Toshiba America Medical Systems

By the start of the RSNA meeting, Toshiba Medical Systems had installed six 64-slice scanners: four in the U.S., one in Germany, and another in Japan. Aquilion 64 is slated for full production in Q1 2005. The company's 32-slice scanner, already in commercial production, is upgradable to 64 slices with the addition of data channels.

  • Aquilion 64 CFX is designed to examine peripheral vessels, identify soft plaque, and measure coronary stenosis. The 64-slice scanner uses the same detector as the Aquilion 32 but includes twice as many data channels, which allows the individual use of all 64 detector rows.

  • Aquilion 32 CFX is designed as a cost-effective alternative offering a field upgradable path to 64 slices.

  • The 64-row Quantum detector built into the Aquilion 64 and Aquilion 32 supports isotropic scanning and advanced image reconstruction technology, delivering slices with a thickness of either 0.5 mm or 1 mm.

  • A work-in-progress 16-slice scanner, the Aquilion LB (large bore), is being developed for oncology applications. The LB offers a 90-cm bore, 85-cm display FOV, and 70-cm acquired FOV. A board positioned on the patient table puts the patients at a 25 upward tilt for radiotherapy simulation.

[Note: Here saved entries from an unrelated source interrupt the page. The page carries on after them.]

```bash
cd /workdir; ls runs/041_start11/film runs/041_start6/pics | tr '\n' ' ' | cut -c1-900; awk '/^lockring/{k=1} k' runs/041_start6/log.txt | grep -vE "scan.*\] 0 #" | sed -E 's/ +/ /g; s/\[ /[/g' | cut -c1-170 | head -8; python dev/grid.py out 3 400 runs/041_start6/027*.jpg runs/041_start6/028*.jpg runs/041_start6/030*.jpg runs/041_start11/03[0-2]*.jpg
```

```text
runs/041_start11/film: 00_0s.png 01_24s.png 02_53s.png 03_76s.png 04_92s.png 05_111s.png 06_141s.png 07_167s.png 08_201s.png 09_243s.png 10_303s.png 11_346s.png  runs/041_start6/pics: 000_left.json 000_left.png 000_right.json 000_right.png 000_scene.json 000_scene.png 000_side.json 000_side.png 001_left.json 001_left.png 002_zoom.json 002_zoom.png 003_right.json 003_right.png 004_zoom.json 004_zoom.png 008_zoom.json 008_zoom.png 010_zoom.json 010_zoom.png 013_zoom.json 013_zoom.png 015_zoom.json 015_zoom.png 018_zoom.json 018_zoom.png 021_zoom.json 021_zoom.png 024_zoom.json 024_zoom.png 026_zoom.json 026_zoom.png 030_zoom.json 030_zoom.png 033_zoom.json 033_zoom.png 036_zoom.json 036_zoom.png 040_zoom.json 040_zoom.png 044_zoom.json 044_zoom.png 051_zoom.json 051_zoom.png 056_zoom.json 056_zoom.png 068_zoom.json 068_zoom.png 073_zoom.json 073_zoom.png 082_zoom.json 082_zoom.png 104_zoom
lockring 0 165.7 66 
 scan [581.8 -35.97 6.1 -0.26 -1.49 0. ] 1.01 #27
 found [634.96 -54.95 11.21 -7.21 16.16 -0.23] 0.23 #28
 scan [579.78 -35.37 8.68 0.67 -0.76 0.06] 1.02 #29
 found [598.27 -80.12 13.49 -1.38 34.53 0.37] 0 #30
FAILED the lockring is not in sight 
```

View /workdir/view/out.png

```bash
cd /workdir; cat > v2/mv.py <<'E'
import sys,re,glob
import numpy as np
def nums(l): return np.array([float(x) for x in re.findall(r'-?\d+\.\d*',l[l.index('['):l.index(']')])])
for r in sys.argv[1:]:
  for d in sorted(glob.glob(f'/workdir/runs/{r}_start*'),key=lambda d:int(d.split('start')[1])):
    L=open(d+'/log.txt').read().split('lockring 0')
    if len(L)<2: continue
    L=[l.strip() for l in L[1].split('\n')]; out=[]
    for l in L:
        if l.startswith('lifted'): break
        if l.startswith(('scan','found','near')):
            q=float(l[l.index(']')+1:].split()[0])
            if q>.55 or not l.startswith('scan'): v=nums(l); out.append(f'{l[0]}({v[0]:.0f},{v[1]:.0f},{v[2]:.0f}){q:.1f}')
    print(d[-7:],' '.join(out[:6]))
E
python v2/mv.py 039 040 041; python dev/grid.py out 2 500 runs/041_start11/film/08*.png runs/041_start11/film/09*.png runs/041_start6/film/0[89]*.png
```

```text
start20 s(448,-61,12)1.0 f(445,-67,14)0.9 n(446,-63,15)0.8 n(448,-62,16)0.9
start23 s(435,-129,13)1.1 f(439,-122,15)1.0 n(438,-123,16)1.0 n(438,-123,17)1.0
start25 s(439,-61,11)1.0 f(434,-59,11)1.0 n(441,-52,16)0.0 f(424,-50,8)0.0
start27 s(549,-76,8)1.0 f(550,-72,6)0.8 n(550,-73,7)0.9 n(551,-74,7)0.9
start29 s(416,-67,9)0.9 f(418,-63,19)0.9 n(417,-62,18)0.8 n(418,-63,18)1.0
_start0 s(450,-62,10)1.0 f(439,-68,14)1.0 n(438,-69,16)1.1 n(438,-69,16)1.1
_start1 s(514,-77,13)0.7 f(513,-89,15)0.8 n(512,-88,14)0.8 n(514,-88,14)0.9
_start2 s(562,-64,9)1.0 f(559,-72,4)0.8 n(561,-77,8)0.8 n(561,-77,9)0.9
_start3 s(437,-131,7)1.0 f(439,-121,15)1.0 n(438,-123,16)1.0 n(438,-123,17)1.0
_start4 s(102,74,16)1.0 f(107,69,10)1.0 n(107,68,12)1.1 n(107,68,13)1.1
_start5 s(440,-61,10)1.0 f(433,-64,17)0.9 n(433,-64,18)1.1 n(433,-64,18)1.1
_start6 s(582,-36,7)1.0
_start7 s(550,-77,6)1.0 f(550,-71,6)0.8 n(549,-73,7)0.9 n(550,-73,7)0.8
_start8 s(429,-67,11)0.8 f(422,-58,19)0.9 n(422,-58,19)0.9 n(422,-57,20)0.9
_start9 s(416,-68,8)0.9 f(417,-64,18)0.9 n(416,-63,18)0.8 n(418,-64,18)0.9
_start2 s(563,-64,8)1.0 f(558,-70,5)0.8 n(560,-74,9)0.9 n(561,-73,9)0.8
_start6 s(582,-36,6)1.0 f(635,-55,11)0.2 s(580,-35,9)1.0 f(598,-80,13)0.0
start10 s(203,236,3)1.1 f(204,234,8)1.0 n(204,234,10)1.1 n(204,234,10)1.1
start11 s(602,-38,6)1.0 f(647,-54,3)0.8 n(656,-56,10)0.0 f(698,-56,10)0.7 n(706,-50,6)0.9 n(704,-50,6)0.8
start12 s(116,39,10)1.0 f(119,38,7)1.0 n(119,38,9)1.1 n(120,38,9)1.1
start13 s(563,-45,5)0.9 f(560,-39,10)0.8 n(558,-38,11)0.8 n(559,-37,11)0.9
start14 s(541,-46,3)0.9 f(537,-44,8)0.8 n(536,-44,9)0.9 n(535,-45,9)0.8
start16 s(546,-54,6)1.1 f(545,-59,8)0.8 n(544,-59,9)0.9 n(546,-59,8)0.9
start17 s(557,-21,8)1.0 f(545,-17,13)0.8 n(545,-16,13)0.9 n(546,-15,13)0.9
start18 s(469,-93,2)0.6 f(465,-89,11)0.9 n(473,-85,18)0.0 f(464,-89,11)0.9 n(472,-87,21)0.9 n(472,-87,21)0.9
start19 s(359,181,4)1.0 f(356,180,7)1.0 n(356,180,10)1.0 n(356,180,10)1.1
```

  • SurePlaque, a software capability fresh from FDA clearance, creates curved reconstructions through the vascular region of interest, segments the vessel, then draws the outer wall of the artery and quantifies the plaque over a defined length of the vessel. The algorithm, designed for use on Aquilion CFX cardiac scanners, calculates total plaque volume over the length of the scan and distinguishes between lipid-rich and fiber-rich plaques. SurePlaque is one of the Sure software options designed to automate complex CT imaging studies.